Lo que queda de los 70

El regreso al futuro de Joan y Ermen. Hacer negocios, cambiar el mundo

 

En los primeros años 70, muchos adolescentes californianos querían hacerse hippies y empezaban a fumar hierba. Pero los que estudiaban, veían constantemente la televisión, pedían pizzas para cenar y vivían en casas adosadas. Después, al salir del instituto quedaban en el garaje de alguno de ellos y empezaban a soldar chips y a imaginarse cómo serían los ordenadores del futuro.

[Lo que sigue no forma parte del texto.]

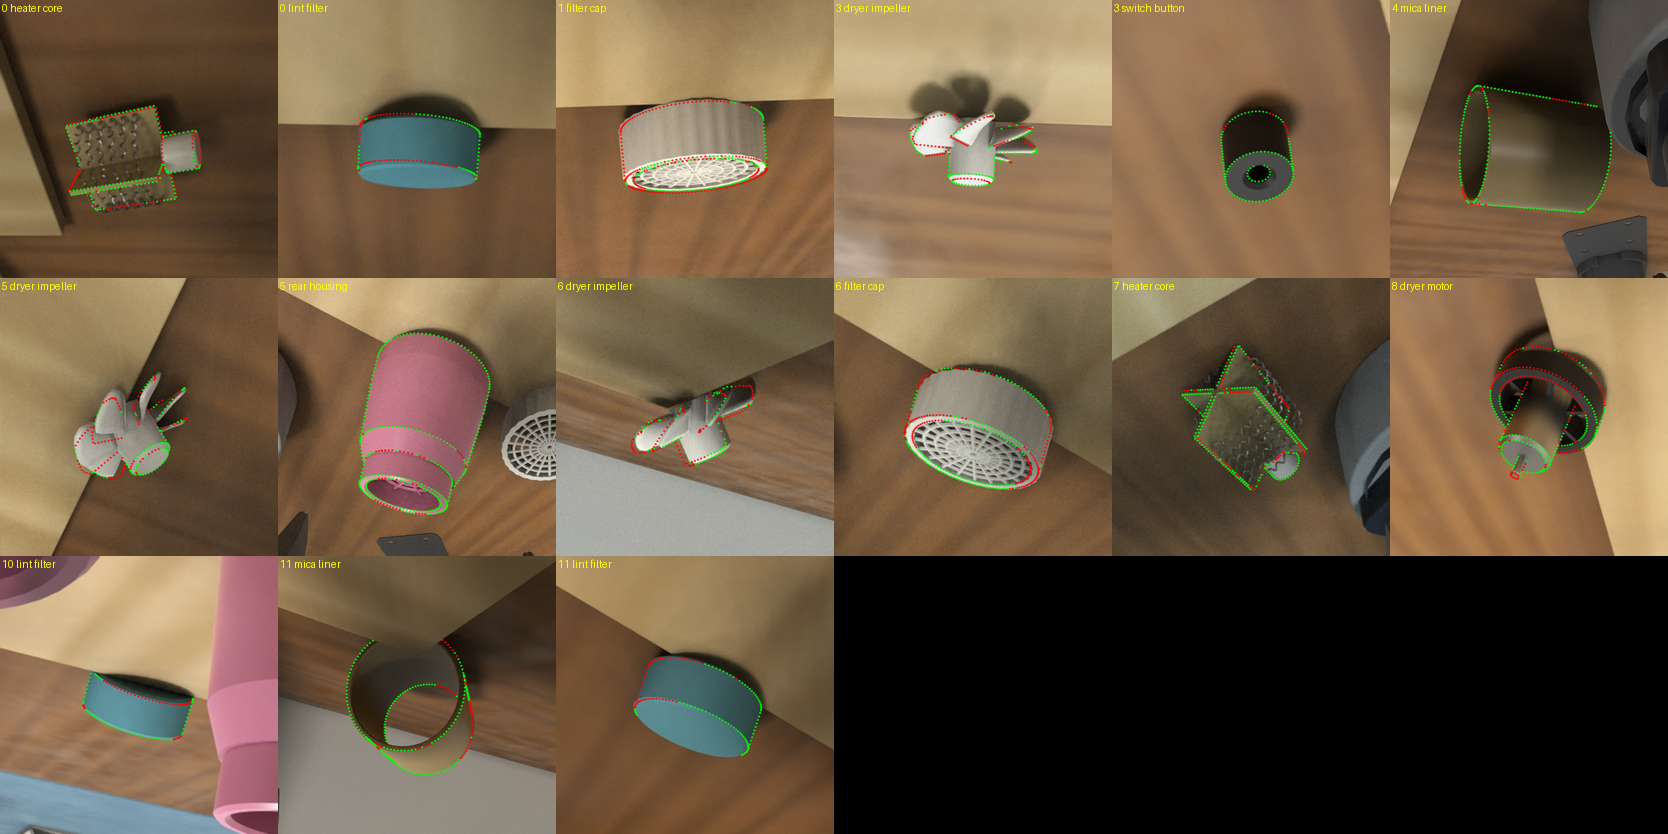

Aquí, en esos mismos años, el porcentaje de jóvenes descarriados era bastante mayor. Algunos se largaron a Formentera y otros más se hicieron maos. Pero también los había que estudiaban. Las pizzas a domicilio no habían llegado, la televisión era aburridísima, con sólo dos canales, y no había garaje en el que reunirse (Sant Quirze del Vallès todavía era un pueblo, no había adosadas). Los de aquí iban mucho de excursión y eran mucho menos ricos que sus homólogos californianos, que no sentían pudor algunos por los negocios. Eso les llevó a los ordenadores y, finalmente, a Internet.

Los “techies” locales estaban mucho más ideologizados y, por cosas del entorno, metidos en la misión de cambiar el mundo. Por eso optaron por la energía. Participaron en manifestaciones antinucleares, montaron cooperativas y editaron revistas con nombre de forraje. Su opción tecnológica acabó siendo las energías renovables (entonces se las llamaba alternativas).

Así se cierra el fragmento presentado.